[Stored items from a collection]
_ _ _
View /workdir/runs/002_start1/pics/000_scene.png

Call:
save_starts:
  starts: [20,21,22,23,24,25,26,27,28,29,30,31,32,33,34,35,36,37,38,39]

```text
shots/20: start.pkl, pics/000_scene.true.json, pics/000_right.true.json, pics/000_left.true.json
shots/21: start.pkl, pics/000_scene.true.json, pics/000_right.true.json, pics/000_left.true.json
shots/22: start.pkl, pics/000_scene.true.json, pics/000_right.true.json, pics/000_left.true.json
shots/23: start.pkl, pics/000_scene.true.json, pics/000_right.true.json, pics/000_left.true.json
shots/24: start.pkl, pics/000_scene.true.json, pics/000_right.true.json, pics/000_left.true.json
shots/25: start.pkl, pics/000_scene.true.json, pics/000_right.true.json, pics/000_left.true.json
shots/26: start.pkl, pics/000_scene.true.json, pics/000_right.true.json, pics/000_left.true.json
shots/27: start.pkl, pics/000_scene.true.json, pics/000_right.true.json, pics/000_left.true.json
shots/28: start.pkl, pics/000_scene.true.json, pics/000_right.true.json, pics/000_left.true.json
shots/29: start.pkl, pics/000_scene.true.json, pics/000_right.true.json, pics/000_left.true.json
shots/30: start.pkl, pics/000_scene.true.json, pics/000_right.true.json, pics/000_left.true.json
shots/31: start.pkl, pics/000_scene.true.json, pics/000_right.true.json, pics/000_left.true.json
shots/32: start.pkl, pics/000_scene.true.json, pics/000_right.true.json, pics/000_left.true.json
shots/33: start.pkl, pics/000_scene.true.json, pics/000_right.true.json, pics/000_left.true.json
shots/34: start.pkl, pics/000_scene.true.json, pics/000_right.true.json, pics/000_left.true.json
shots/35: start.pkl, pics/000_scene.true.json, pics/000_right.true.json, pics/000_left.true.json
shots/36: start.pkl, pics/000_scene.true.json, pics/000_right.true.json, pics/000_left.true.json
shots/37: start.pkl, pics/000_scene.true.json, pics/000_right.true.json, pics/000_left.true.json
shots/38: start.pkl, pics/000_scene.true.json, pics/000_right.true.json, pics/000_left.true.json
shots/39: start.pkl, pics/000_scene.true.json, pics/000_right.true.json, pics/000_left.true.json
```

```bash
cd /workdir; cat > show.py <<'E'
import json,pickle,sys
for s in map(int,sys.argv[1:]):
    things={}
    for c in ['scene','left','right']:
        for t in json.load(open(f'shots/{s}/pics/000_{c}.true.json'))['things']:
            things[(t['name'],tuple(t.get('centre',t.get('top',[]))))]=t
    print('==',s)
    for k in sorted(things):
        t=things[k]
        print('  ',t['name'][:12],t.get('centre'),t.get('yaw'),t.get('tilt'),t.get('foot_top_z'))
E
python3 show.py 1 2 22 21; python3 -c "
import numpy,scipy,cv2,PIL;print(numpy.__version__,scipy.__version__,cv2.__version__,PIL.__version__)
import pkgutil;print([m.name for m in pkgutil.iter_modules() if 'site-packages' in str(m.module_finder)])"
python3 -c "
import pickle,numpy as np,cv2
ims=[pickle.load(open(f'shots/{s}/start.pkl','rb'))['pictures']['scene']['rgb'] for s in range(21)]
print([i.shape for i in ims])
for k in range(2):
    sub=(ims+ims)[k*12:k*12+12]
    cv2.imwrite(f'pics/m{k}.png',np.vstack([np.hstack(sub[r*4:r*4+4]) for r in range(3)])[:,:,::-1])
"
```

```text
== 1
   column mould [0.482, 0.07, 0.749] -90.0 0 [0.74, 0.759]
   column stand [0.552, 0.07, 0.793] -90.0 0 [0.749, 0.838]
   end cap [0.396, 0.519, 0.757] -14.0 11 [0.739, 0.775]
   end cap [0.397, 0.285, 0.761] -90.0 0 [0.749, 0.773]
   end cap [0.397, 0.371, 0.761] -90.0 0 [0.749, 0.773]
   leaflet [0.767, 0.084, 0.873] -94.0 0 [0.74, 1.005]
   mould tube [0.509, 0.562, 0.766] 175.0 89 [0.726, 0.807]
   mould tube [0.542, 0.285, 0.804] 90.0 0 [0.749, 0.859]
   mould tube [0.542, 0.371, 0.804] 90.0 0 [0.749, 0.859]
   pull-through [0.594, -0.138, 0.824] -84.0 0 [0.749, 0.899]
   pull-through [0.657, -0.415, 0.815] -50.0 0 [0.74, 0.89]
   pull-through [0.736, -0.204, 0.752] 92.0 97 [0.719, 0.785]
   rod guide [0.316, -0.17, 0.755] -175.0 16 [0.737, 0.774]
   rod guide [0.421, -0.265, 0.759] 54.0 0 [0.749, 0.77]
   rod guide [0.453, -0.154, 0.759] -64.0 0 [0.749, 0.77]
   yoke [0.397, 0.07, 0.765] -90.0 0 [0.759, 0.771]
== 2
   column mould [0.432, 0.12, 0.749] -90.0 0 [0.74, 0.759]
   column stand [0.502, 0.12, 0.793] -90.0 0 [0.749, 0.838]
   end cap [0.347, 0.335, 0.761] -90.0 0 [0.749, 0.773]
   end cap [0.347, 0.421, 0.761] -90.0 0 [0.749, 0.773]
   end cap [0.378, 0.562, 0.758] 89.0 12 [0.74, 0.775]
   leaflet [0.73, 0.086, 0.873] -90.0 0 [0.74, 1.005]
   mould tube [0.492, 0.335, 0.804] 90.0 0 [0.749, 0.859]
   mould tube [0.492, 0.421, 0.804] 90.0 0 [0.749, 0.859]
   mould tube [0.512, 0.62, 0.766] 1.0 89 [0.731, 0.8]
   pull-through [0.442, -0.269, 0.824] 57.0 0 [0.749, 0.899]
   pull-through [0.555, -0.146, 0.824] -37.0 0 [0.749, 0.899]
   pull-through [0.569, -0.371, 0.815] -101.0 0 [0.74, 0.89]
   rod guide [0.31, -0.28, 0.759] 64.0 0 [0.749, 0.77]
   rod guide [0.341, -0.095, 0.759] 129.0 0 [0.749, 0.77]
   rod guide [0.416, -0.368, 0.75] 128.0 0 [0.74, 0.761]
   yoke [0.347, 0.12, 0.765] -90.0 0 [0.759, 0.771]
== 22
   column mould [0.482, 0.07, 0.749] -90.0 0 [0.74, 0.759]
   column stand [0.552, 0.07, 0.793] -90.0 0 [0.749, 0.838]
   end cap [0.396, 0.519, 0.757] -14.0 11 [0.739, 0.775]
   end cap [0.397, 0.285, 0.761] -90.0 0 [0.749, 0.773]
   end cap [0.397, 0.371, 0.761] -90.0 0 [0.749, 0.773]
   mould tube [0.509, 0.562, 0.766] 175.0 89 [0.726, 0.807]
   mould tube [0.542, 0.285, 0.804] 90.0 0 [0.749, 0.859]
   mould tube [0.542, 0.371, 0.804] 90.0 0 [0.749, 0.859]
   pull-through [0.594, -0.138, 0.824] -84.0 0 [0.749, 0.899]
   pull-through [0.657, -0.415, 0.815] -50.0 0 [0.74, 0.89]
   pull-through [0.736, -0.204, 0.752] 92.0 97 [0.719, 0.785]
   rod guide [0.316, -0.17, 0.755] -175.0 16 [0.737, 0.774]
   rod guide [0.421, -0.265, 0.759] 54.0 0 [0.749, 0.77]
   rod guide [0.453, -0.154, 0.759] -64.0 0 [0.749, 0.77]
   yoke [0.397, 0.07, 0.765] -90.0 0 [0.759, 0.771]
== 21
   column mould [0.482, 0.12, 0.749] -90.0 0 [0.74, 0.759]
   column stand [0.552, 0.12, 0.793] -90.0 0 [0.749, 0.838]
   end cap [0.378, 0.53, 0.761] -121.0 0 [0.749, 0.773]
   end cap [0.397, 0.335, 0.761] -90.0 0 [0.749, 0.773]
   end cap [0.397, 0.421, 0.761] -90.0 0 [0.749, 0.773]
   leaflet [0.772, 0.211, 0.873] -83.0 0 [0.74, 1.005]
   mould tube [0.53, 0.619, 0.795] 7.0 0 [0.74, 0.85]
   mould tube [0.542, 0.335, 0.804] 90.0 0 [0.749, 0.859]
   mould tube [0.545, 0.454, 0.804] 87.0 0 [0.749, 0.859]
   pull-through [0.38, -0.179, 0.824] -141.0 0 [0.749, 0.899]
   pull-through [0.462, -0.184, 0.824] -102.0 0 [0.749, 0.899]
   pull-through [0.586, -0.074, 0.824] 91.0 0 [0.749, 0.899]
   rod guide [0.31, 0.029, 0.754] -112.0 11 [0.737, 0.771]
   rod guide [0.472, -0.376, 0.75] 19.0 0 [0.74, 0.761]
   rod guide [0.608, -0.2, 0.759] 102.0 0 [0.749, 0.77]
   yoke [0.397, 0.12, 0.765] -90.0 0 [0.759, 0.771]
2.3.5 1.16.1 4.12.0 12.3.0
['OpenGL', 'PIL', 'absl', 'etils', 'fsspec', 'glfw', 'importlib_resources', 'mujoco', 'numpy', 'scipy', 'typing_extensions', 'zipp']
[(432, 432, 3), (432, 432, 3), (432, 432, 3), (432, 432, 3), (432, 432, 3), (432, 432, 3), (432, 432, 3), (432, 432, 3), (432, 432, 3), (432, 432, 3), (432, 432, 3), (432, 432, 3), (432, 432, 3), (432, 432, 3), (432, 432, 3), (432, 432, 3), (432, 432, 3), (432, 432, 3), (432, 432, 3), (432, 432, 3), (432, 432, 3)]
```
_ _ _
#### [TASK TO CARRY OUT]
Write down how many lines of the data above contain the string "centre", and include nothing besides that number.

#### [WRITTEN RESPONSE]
2